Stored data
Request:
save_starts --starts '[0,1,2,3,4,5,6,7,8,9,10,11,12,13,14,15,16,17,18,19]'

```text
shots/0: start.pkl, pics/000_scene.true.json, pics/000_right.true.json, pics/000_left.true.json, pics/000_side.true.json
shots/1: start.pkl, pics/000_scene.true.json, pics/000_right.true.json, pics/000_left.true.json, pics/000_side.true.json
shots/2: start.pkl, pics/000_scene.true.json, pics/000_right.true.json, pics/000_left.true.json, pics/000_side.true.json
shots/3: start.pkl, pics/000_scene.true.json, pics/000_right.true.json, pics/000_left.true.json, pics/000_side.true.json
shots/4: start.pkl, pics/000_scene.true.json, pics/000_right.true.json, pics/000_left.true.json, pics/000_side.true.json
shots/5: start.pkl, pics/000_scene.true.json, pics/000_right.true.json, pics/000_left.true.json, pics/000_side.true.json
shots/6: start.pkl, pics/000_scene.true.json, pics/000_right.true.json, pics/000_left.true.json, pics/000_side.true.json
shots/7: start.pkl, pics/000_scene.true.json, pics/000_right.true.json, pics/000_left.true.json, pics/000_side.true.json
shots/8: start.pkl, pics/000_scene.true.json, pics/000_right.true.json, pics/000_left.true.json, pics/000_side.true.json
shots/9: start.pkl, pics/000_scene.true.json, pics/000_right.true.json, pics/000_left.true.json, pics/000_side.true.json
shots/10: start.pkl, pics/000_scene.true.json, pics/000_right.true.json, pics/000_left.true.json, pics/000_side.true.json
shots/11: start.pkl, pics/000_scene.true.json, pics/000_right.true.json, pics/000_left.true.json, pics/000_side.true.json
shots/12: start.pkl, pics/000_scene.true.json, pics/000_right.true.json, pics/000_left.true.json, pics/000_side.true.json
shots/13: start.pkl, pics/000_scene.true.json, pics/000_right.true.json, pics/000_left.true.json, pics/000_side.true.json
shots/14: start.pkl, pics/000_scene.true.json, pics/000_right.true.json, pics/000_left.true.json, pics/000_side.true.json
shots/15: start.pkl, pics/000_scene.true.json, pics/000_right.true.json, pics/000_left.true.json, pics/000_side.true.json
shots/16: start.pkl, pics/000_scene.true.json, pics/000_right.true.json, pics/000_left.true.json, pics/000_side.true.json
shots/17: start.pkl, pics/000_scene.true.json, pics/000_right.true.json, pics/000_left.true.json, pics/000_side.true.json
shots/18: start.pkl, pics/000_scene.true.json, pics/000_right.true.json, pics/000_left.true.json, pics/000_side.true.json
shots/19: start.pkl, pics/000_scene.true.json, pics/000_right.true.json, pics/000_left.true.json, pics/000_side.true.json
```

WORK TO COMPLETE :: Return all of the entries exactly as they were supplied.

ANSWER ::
Request:
save_starts --starts '[0,1,2,3,4,5,6,7,8,9,10,11,12,13,14,15,16,17,18,19]'

```text
shots/0: start.pkl, pics/000_scene.true.json, pics/000_right.true.json, pics/000_left.true.json, pics/000_side.true.json
shots/1: start.pkl, pics/000_scene.true.json, pics/000_right.true.json, pics/000_left.true.json, pics/000_side.true.json
shots/2: start.pkl, pics/000_scene.true.json, pics/000_right.true.json, pics/000_left.true.json, pics/000_side.true.json
shots/3: start.pkl, pics/000_scene.true.json, pics/000_right.true.json, pics/000_left.true.json, pics/000_side.true.json
shots/4: start.pkl, pics/000_scene.true.json, pics/000_right.true.json, pics/000_left.true.json, pics/000_side.true.json
shots/5: start.pkl, pics/000_scene.true.json, pics/000_right.true.json, pics/000_left.true.json, pics/000_side.true.json
shots/6: start.pkl, pics/000_scene.true.json, pics/000_right.true.json, pics/000_left.true.json, pics/000_side.true.json
shots/7: start.pkl, pics/000_scene.true.json, pics/000_right.true.json, pics/000_left.true.json, pics/000_side.true.json
shots/8: start.pkl, pics/000_scene.true.json, pics/000_right.true.json, pics/000_left.true.json, pics/000_side.true.json
shots/9: start.pkl, pics/000_scene.true.json, pics/000_right.true.json, pics/000_left.true.json, pics/000_side.true.json
shots/10: start.pkl, pics/000_scene.true.json, pics/000_right.true.json, pics/000_left.true.json, pics/000_side.true.json
shots/11: start.pkl, pics/000_scene.true.json, pics/000_right.true.json, pics/000_left.true.json, pics/000_side.true.json
shots/12: start.pkl, pics/000_scene.true.json, pics/000_right.true.json, pics/000_left.true.json, pics/000_side.true.json
shots/13: start.pkl, pics/000_scene.true.json, pics/000_right.true.json, pics/000_left.true.json, pics/000_side.true.json
shots/14: start.pkl, pics/000_scene.true.json, pics/000_right.true.json, pics/000_left.true.json, pics/000_side.true.json
shots/15: start.pkl, pics/000_scene.true.json, pics/000_right.true.json, pics/000_left.true.json, pics/000_side.true.json
shots/16: start.pkl, pics/000_scene.true.json, pics/000_right.true.json, pics/000_left.true.json, pics/000_side.true.json
shots/17: start.pkl, pics/000_scene.true.json, pics/000_right.true.json, pics/000_left.true.json, pics/000_side.true.json
shots/18: start.pkl, pics/000_scene.true.json, pics/000_right.true.json, pics/000_left.true.json, pics/000_side.true.json
shots/19: start.pkl, pics/000_scene.true.json, pics/000_right.true.json, pics/000_left.true.json, pics/000_side.true.json
```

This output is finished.